Człowiek jest drogą Kościoła. (…) Każdy człowiek. I ta ważność człowieka ma swoje konsekwencje w różnych wymiarach bytowania. W wymiarze społecznym, najszerzej rzecz biorąc (…) Dla tych wszystkich wymiarów bytowania człowieka tu, na ziemi, ma znaczenie – znaczenie podstawowe – to, że Chrystus jest i że jest Tym, kim jest. To znaczy, że jest Drogą, Prawdą i Życiem. Życzę wam, ażebyście się w tym głęboko zakorzenili. I żebyście w ten sposób również i na naszej trudnej, polskiej ziemi, w trudnych warunkach i okolicznościach naszego bytowania prowadzili jednak do tego moralnego zwycięstwa, które jest nieodzowne dla człowieka i dla narodu.
To jest prawda, że historia naszemu narodowi na przestrzeni całych pokoleń zadaje te trudne zwycięstwa. Ale są także one pewniejsze, w jakimś sensie pewniejsze, aniżeli te wszystkie łatwe zwycięstwa zakorzenione w płytkim materializmie, konsumizmie czy też jakimkolwiek koniunkturalizmie.
Młody człowiek jest wrażliwy na prawdę, sprawiedliwość, piękno i inne wartości duchowe. Młody człowiek pragnie odnaleźć siebie samego, dlatego szuka, czasem burzliwie szuka, prawdziwych wartości i ceni tych ludzi, którzy ich nauczają i według nich żyją. Któż z was nie miał w życiu i nie wspomina z wdzięcznością takiego człowieka: kapłana, nauczyciela, profesora lub przyjaciela, który umiał odsłonić nam nowy świat wartości i wzbudzić dla niego trwały entuzjazm, czy nawet nadać cały kierunek życiu?
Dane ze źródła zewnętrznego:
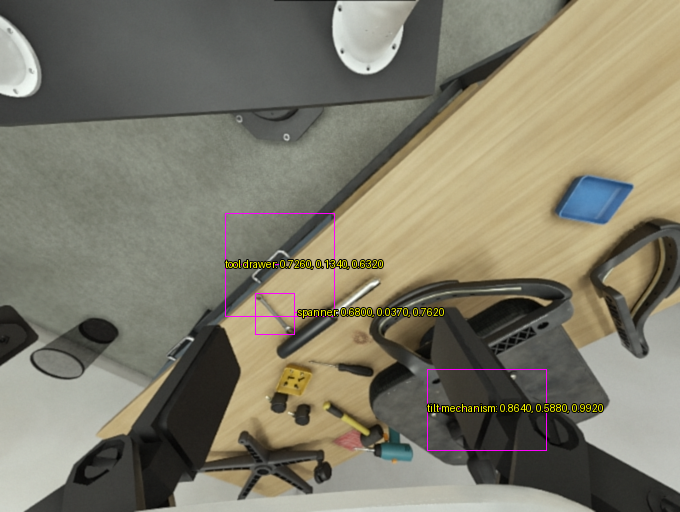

W naszym świecie, w świecie wielorakiego postępu i rozwoju, ale i dominującego materializmu, młodzież szuka oparcia w Kościele, który kształtuje wiarę i ukazuje horyzonty chrześcijańskiego humanizmu.
Spotkanie Ojca Św. Jana Pawła II z katechetami, nauczycielami i uczniami, Włocławek, 6 czerwca 1991 r.